With the connivance of the government,
right-wing soldiers were formed into armed groups of counter-revolutionaries,
called the Freikorps. They were
trained in counter-revolutionary operations in the Baltic states where
they operated against the Bolsheviks. The success of these troops against
the young workers’ state was such that the victorious allies made it part of
the cease fire that they should continue to operate on occupied territory in
the east – an extraordinary measure.
Gustav Noske was the Social Democrat who became
responsible for the organization of these units and their deployment against
the Spartacists, and he was henceforth known as the "bloodhound" of
counter-revolution. In early 1919, he readied the Freikorps and organized a provocation. The battle ground was
to be the chief of police in Berlin, Emil Eichhorn, who was sympathetic to the
revolution and member of USPD. On 14 January, Rosa Luxemburg wrote:
‘What triggered this week of combat? As in all previous
cases, such as December 6 and December 24, it was a brutal provocation by the
government. Like the bloodbath against defenseless demonstrators in
Chausseestrasse, like the butchery of the sailors, this time the assault on the
Berlin police headquarters was the cause of all the events that followed.’

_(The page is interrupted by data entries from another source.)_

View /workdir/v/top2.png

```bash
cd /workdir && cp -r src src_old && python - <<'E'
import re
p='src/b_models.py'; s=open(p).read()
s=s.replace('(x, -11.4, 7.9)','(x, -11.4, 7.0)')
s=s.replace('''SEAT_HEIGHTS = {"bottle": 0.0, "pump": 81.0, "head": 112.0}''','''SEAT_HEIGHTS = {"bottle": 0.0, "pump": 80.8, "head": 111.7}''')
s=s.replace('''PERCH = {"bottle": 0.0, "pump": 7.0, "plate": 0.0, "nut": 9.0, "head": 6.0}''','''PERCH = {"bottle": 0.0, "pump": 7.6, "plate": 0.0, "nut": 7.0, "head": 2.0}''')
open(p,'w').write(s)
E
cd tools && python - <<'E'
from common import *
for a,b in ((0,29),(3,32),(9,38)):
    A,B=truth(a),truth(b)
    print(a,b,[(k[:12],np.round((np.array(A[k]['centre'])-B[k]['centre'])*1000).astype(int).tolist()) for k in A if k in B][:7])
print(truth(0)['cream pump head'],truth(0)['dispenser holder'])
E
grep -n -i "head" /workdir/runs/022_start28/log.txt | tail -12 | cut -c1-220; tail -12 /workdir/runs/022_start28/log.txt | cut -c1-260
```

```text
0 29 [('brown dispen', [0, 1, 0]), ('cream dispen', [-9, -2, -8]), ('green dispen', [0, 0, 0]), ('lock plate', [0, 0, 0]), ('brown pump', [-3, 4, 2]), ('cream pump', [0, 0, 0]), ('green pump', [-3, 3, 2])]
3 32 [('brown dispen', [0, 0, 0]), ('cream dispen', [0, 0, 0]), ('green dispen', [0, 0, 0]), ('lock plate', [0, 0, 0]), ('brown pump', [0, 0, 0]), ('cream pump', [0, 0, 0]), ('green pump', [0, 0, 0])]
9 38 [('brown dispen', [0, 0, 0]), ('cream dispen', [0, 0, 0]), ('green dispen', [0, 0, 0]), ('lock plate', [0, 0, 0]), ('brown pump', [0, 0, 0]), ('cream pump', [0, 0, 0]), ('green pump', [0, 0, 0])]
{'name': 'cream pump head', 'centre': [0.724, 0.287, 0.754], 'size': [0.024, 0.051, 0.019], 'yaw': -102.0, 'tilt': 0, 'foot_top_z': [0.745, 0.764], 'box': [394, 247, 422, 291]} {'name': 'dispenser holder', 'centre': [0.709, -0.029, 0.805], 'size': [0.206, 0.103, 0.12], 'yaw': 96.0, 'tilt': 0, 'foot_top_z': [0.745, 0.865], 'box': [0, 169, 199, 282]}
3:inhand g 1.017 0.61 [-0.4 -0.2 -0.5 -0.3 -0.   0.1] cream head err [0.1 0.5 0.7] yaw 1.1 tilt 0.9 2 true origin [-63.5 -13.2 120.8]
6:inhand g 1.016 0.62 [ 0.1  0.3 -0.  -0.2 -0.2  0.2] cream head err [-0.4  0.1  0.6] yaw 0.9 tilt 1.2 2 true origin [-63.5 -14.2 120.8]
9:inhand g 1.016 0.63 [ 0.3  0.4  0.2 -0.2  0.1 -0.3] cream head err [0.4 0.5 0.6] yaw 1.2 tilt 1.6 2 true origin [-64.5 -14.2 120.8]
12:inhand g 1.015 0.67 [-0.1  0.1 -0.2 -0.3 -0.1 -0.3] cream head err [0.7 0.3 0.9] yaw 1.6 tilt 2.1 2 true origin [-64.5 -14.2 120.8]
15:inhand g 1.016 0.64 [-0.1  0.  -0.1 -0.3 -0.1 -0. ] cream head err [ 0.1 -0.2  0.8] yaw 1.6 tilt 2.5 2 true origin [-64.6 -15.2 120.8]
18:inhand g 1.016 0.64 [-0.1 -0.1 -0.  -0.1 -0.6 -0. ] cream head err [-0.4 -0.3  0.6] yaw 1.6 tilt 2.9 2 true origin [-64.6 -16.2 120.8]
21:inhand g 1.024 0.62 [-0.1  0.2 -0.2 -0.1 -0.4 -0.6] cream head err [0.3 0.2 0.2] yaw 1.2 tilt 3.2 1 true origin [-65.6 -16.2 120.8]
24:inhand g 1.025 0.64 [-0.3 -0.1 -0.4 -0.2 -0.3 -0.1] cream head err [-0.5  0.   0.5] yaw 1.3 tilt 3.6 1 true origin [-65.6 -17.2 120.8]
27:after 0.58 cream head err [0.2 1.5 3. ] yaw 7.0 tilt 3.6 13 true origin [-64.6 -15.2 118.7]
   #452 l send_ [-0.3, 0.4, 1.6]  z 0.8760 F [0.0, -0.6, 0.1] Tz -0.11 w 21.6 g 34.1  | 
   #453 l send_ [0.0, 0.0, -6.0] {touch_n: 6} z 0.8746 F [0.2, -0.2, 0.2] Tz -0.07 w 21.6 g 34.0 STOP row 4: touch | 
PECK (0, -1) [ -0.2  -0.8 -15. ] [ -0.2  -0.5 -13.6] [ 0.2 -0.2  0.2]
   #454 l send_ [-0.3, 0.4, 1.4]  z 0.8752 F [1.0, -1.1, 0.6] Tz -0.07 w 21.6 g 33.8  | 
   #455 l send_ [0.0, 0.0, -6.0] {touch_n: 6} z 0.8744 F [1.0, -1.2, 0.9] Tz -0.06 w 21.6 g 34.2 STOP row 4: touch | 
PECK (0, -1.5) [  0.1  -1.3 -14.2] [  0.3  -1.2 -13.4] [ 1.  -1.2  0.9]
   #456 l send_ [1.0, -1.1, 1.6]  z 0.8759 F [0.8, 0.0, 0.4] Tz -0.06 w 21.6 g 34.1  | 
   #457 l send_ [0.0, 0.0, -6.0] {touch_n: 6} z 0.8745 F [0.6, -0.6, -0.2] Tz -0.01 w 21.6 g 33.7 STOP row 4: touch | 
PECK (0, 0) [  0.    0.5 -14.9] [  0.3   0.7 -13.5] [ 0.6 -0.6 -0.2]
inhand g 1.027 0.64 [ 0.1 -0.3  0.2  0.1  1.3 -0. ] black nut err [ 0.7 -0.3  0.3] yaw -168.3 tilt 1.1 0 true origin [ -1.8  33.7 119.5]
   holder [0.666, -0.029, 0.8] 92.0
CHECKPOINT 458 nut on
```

(Luxemburg, ‘Order Prevails in Berlin’)
The government sacked Eichhorn and the workers mobilized
to resist. As part of the struggle, armed workers seized the headquarters of
the bourgeois press and the SPD paper Vorwärts.
A particularly ferocious struggle took place over the latter, costing the lives
of hundreds of workers. Inevitably, the courageous but isolated Berlin
workers were defeated and reaction followed. The Communist party press was
closed down and Rosa Luxemburg and Karl Liebknecht were arrested and murdered
in this striking resemblance to the reaction in Russia after the July days of 1917.
Events in Germany had moved quicker than they did in
Russia. After only two months, the revolution had suffered its first heavy blow
with the defeat of the Berlin workers. This defeat was by no means the final
defeat of the working class that the counter-revolution had been looking for.
Subsequent event were to prove, however, that the ultra-left attitude that the
Spartacists took in these months had serious repercussions for the
future development of the German Revolution.